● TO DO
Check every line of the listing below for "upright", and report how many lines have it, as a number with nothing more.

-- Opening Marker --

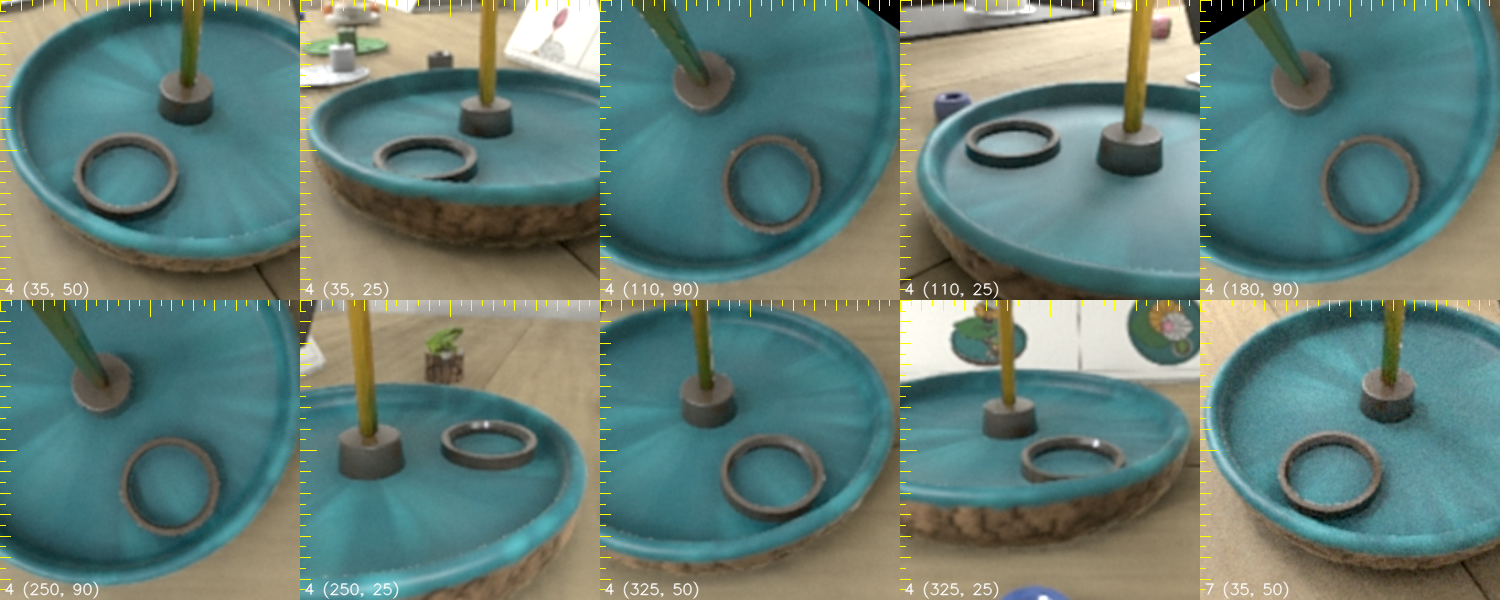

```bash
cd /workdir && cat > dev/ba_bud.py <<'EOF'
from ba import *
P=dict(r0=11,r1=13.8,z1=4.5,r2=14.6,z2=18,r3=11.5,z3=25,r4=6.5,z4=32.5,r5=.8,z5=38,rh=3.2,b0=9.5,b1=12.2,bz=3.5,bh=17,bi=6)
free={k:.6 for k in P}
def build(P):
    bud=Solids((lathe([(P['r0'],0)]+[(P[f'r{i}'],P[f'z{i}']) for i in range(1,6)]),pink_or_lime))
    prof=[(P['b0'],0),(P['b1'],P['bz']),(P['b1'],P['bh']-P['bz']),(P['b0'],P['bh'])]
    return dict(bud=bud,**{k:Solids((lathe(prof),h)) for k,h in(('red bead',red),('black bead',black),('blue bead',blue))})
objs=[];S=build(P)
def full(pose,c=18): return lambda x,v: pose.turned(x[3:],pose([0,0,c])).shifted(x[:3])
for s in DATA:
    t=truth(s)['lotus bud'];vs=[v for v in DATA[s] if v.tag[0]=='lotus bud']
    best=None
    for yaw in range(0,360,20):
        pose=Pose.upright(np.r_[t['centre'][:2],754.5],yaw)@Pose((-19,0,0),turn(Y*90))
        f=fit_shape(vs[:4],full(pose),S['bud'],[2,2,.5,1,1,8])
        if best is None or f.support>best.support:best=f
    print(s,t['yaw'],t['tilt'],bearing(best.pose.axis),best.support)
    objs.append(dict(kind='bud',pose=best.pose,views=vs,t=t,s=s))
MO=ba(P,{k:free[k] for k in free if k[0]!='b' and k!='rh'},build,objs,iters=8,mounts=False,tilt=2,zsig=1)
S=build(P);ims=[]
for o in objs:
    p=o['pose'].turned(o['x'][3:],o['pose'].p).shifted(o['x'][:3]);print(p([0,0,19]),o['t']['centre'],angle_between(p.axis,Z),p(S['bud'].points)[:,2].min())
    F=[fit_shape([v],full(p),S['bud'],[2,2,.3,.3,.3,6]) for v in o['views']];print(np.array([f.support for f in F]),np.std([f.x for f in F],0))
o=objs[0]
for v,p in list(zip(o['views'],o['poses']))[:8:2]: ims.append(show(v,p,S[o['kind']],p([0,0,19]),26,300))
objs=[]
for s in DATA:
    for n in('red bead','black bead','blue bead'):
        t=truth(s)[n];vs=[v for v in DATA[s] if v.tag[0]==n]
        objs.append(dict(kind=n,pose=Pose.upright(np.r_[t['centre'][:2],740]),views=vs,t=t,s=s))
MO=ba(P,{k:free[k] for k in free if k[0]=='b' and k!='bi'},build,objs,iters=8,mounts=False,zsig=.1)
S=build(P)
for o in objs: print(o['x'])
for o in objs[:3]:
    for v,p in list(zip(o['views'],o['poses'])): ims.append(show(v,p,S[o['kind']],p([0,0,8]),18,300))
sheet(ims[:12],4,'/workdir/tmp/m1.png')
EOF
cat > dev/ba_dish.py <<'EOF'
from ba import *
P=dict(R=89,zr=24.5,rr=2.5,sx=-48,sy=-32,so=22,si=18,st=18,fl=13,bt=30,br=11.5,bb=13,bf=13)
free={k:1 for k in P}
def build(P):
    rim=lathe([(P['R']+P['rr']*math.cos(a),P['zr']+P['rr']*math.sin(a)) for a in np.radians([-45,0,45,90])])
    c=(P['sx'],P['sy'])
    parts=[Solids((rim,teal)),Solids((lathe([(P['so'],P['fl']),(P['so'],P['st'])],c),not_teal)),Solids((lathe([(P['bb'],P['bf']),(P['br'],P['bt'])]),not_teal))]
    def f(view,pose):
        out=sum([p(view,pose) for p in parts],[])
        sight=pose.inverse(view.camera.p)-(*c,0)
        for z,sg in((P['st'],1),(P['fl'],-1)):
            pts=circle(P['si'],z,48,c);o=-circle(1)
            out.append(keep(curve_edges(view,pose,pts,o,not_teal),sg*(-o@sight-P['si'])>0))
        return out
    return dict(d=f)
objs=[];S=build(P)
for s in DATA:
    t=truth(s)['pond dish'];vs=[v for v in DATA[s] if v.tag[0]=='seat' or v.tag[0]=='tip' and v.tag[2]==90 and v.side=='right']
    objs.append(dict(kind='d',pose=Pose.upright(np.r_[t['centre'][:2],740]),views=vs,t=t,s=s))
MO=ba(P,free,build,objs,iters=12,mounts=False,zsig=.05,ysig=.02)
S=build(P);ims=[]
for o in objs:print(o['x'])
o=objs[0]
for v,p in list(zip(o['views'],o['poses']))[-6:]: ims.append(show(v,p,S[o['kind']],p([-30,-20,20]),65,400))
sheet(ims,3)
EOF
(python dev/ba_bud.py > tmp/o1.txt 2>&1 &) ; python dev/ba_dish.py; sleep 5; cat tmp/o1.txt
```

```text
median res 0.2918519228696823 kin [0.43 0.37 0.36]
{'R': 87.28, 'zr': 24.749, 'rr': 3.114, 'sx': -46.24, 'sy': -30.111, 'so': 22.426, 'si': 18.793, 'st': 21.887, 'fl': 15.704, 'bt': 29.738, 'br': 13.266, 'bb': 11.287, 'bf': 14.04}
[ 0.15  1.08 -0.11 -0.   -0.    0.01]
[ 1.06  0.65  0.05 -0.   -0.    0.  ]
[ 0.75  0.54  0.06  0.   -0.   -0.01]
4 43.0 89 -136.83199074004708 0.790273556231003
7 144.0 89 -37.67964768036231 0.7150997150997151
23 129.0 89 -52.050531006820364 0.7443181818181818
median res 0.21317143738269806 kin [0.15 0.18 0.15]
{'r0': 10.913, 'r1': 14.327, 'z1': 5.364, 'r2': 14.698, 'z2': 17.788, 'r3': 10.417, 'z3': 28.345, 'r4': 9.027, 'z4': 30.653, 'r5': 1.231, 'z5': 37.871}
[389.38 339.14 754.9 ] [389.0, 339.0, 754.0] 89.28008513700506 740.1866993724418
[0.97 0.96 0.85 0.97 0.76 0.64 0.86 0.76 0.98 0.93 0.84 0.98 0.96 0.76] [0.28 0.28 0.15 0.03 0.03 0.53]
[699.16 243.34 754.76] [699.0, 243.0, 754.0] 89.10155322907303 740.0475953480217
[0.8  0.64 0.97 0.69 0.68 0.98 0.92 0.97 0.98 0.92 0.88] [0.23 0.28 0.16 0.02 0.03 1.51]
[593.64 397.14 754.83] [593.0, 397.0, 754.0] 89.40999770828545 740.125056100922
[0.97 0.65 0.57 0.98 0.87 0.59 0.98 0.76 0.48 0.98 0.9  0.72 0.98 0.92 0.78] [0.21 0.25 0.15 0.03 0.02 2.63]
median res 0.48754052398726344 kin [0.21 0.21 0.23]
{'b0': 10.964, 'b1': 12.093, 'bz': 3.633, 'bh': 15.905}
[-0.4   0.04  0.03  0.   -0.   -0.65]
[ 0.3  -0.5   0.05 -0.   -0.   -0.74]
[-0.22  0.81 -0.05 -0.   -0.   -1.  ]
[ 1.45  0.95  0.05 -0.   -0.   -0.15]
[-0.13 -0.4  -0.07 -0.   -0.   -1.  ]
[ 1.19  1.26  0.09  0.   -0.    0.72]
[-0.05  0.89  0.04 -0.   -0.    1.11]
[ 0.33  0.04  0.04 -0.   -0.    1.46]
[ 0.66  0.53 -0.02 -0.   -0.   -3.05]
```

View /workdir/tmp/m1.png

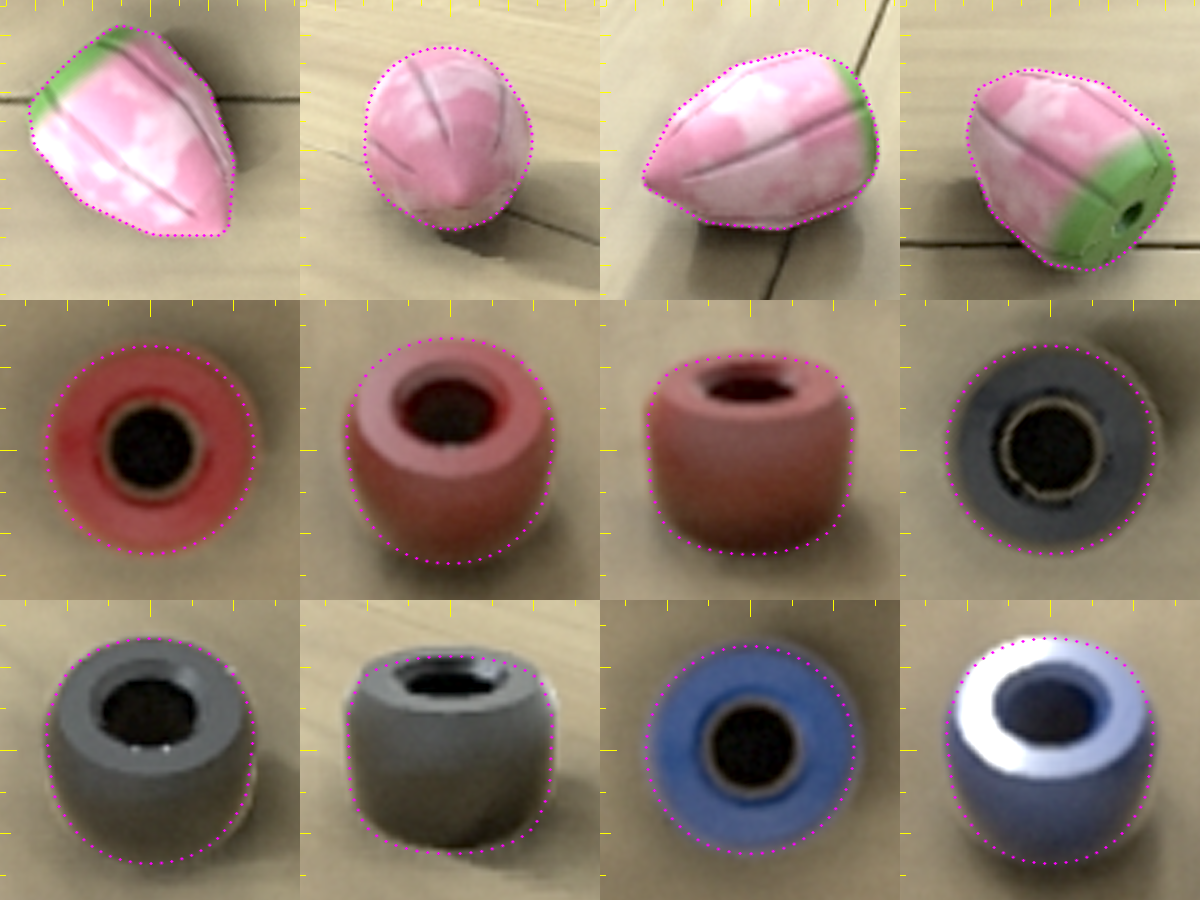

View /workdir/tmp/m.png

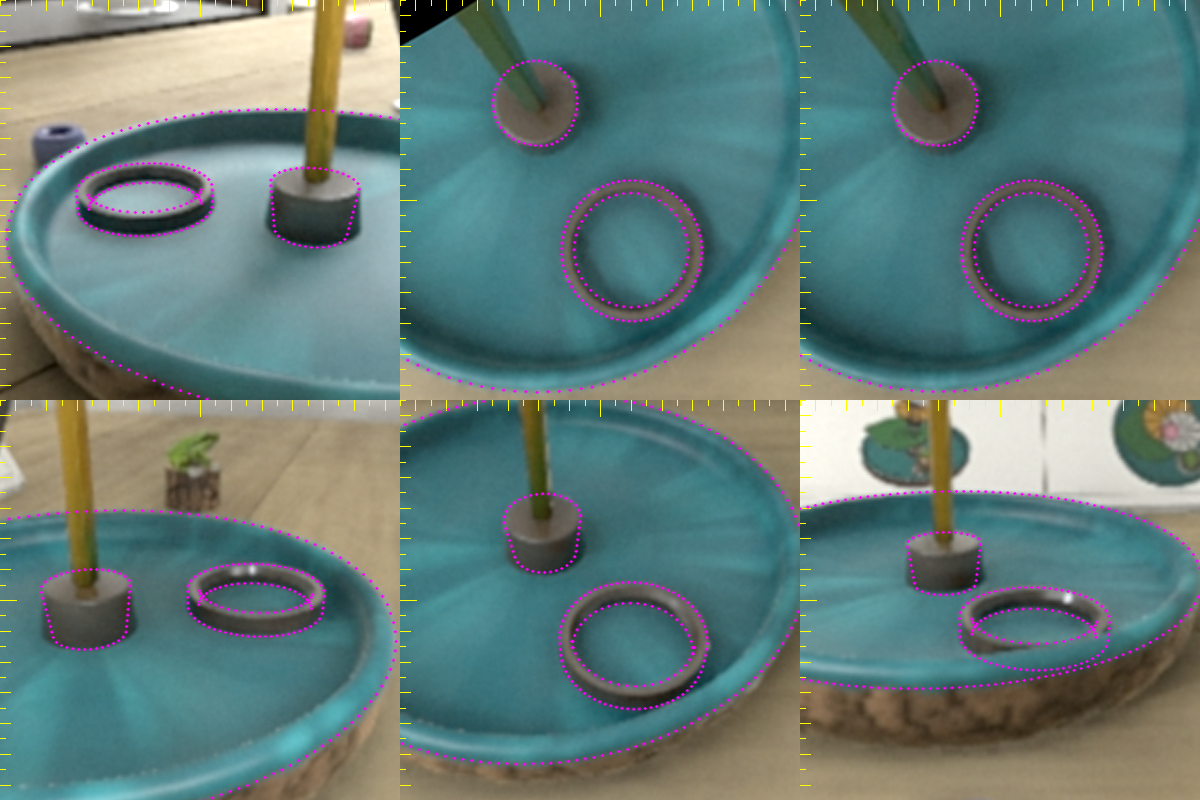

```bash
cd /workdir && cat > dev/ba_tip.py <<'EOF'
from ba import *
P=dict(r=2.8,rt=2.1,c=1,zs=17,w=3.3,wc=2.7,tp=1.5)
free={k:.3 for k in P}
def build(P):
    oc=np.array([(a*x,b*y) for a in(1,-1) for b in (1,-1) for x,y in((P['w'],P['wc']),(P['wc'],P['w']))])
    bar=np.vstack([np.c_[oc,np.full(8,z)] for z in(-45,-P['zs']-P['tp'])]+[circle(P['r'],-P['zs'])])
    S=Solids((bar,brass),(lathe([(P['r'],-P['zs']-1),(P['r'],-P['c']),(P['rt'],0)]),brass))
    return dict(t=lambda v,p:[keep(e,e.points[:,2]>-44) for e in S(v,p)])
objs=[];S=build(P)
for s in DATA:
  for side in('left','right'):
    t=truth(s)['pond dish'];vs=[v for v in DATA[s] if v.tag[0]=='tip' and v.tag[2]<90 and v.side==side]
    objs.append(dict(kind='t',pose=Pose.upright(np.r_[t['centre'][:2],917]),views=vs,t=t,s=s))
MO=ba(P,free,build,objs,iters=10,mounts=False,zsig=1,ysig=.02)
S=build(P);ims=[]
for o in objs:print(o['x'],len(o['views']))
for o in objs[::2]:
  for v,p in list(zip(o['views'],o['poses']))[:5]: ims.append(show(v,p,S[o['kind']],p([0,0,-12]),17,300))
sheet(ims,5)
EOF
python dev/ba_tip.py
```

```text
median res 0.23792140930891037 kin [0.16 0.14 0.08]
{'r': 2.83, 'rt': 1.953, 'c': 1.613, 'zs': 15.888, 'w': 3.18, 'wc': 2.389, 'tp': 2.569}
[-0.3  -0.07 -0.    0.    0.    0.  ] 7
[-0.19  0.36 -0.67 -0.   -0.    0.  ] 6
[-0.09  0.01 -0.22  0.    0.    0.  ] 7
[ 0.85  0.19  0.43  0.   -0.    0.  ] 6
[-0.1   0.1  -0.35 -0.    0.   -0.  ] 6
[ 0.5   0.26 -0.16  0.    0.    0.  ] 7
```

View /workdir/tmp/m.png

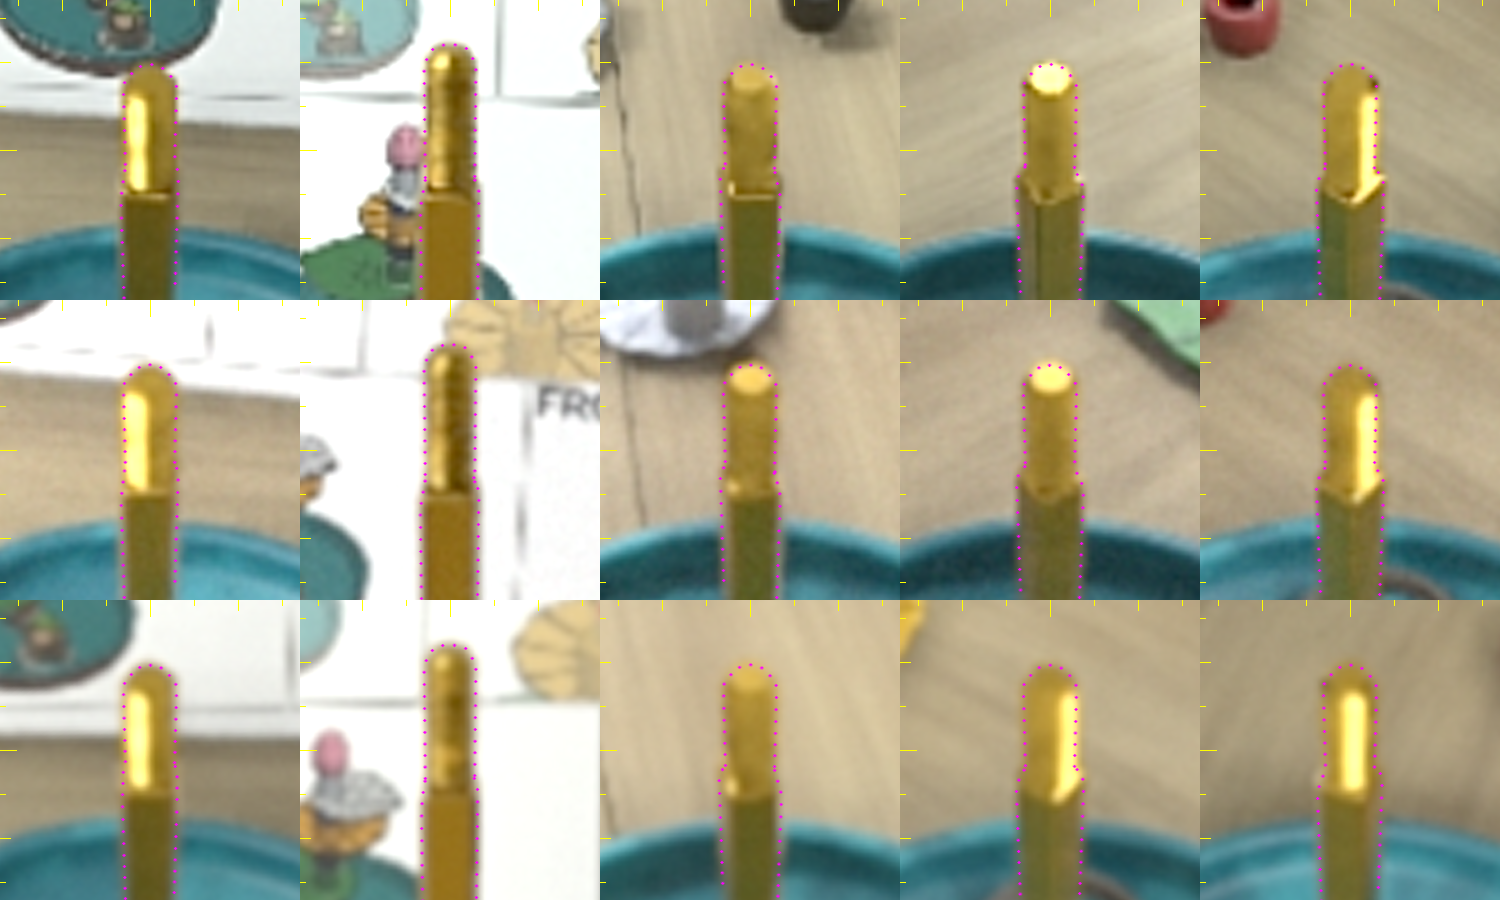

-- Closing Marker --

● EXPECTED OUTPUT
4